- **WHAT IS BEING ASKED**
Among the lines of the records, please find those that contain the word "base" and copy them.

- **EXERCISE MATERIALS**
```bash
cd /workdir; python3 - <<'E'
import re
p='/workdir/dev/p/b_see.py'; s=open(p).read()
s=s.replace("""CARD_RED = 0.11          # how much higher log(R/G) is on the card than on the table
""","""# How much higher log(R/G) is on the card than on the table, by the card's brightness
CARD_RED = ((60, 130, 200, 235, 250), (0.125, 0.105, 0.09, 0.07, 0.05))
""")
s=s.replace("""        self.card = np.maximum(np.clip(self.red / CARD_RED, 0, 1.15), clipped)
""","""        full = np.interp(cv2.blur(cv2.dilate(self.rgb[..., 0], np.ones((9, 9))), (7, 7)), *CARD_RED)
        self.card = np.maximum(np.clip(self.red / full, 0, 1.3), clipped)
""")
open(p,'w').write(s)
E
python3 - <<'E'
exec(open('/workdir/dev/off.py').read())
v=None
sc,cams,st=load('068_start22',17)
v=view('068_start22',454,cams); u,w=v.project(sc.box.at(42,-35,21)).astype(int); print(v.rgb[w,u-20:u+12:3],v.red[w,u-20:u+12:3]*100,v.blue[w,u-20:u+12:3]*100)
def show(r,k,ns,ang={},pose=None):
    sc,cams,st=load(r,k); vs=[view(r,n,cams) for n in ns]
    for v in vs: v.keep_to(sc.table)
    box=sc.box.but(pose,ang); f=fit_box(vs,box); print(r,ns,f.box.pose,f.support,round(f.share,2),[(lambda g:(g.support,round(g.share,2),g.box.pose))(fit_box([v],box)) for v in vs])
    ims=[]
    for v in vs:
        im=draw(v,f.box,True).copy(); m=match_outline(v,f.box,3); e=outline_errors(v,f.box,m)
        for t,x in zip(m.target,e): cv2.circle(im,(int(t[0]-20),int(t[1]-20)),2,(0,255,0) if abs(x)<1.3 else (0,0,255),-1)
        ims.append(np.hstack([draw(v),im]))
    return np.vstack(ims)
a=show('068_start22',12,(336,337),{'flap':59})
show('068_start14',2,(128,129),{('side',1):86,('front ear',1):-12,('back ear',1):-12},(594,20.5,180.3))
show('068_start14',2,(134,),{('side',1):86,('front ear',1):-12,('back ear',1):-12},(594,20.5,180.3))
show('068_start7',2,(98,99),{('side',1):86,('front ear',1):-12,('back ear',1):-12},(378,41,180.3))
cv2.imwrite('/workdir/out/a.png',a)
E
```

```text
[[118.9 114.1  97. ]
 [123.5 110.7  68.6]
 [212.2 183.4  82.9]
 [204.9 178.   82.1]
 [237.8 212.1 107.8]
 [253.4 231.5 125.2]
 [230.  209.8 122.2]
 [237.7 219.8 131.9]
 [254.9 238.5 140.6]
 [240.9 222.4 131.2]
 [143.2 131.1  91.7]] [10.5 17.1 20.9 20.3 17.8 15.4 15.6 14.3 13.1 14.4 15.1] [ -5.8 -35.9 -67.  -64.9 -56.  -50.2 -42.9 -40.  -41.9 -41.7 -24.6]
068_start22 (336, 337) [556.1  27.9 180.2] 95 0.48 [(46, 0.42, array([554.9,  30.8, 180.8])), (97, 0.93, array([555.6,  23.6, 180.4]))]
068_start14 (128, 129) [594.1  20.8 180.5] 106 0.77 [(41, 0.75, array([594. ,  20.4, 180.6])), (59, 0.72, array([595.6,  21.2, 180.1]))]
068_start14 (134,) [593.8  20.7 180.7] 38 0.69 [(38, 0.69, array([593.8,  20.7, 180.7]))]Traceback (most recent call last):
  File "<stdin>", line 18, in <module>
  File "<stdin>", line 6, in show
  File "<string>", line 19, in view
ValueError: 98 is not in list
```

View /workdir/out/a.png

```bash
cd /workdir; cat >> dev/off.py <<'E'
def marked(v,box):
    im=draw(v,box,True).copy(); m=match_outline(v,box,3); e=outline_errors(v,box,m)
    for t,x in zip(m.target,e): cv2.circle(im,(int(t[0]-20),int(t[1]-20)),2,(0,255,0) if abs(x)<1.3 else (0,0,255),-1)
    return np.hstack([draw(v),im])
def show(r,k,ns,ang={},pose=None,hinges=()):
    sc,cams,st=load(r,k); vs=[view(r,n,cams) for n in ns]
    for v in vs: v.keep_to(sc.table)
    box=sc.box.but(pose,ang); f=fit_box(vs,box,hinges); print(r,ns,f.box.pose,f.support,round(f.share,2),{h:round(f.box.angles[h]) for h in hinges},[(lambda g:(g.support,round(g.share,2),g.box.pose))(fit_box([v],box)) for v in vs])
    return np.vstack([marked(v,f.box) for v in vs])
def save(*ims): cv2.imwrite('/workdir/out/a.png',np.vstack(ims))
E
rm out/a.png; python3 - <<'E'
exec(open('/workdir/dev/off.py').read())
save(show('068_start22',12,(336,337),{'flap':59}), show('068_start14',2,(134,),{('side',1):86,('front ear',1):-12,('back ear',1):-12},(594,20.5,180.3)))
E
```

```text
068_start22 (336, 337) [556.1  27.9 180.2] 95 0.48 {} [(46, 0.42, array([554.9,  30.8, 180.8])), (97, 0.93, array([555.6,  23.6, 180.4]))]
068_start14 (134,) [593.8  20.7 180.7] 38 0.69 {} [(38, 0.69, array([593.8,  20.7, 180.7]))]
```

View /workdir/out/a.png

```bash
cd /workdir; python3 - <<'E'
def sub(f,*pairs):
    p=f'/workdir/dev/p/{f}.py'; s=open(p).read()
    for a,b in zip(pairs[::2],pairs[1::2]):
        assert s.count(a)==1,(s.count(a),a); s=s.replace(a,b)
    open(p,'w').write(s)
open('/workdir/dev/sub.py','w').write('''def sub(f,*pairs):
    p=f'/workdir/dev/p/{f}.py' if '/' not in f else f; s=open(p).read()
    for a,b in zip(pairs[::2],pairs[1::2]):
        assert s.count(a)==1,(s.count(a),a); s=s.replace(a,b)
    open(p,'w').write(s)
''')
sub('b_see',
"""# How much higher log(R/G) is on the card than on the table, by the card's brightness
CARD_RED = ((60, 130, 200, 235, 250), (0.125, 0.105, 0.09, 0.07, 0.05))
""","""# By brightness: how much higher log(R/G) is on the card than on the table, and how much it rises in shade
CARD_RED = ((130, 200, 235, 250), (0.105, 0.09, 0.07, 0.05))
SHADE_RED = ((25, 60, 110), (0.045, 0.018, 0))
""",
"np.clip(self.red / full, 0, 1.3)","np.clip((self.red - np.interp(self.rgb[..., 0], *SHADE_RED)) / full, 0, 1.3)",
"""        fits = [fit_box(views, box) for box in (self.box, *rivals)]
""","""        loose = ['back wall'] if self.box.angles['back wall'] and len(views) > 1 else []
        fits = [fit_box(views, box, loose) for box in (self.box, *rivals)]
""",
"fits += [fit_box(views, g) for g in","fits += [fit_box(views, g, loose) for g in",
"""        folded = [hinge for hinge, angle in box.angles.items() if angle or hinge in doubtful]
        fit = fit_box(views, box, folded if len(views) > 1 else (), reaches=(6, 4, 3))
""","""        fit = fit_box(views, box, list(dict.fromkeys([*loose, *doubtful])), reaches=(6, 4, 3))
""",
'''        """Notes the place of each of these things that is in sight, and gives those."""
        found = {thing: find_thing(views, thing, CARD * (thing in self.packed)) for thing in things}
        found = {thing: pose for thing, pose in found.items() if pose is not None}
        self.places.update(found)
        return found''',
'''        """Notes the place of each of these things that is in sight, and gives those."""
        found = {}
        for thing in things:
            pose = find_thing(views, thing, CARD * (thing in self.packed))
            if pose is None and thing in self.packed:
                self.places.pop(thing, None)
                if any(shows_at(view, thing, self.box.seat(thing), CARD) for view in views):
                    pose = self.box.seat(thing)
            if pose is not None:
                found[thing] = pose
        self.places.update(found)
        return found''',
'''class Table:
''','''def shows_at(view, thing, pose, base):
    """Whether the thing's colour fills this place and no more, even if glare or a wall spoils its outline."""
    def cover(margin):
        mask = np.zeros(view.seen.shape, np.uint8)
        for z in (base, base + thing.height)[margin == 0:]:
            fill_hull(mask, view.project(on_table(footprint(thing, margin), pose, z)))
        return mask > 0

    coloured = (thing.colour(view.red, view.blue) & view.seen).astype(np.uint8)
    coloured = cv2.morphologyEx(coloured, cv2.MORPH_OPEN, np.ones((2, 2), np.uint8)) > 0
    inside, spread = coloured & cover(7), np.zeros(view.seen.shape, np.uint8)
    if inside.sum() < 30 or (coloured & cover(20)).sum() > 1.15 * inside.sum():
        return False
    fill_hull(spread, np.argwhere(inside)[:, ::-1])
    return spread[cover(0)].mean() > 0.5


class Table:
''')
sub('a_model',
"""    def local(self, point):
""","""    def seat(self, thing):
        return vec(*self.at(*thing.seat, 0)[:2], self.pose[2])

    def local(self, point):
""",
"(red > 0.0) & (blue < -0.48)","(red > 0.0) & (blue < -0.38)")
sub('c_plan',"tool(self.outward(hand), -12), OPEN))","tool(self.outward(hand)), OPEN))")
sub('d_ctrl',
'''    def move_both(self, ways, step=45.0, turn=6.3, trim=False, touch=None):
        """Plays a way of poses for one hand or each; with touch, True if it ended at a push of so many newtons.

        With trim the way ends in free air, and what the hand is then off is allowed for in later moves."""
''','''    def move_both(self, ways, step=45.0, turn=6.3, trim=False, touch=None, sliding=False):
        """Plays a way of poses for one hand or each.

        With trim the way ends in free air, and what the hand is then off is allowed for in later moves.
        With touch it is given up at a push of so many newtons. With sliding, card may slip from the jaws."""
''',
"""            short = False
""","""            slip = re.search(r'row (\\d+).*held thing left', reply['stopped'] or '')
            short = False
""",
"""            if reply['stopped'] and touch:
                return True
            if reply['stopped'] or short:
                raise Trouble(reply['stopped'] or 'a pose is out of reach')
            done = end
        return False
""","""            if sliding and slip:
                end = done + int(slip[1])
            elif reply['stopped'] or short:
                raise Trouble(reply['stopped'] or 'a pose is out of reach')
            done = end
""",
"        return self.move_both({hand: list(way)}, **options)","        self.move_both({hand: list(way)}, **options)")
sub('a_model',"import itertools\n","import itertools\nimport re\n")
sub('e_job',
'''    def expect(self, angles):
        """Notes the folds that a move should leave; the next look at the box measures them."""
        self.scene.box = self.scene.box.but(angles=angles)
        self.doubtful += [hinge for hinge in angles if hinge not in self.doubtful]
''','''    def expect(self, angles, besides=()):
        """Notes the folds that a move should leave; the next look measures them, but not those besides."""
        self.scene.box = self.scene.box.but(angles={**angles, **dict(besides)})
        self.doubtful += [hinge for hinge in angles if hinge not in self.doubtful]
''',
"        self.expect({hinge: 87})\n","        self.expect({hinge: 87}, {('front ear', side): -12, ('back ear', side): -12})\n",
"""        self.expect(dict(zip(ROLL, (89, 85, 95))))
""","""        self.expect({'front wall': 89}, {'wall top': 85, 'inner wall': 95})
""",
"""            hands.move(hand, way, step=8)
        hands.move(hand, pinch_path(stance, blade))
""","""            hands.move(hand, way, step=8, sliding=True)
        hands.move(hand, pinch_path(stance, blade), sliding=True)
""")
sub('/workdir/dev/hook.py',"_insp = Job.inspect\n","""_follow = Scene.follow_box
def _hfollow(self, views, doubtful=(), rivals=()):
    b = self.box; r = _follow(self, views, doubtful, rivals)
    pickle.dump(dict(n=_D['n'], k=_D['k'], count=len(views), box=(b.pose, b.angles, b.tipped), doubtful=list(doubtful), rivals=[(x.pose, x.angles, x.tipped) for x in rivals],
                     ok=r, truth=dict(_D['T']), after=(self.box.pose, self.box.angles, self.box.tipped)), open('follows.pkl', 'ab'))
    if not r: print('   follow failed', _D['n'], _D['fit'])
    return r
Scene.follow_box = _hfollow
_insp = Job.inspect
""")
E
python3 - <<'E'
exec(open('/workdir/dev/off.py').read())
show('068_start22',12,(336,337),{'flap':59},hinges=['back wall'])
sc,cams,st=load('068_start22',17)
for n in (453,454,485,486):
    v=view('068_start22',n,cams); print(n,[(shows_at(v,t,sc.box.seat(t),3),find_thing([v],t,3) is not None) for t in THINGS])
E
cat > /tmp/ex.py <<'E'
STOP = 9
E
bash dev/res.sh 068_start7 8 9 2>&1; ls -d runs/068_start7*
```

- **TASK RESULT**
''','''def shows_at(view, thing, pose, base):
        for z in (base, base + thing.height)[margin == 0:]:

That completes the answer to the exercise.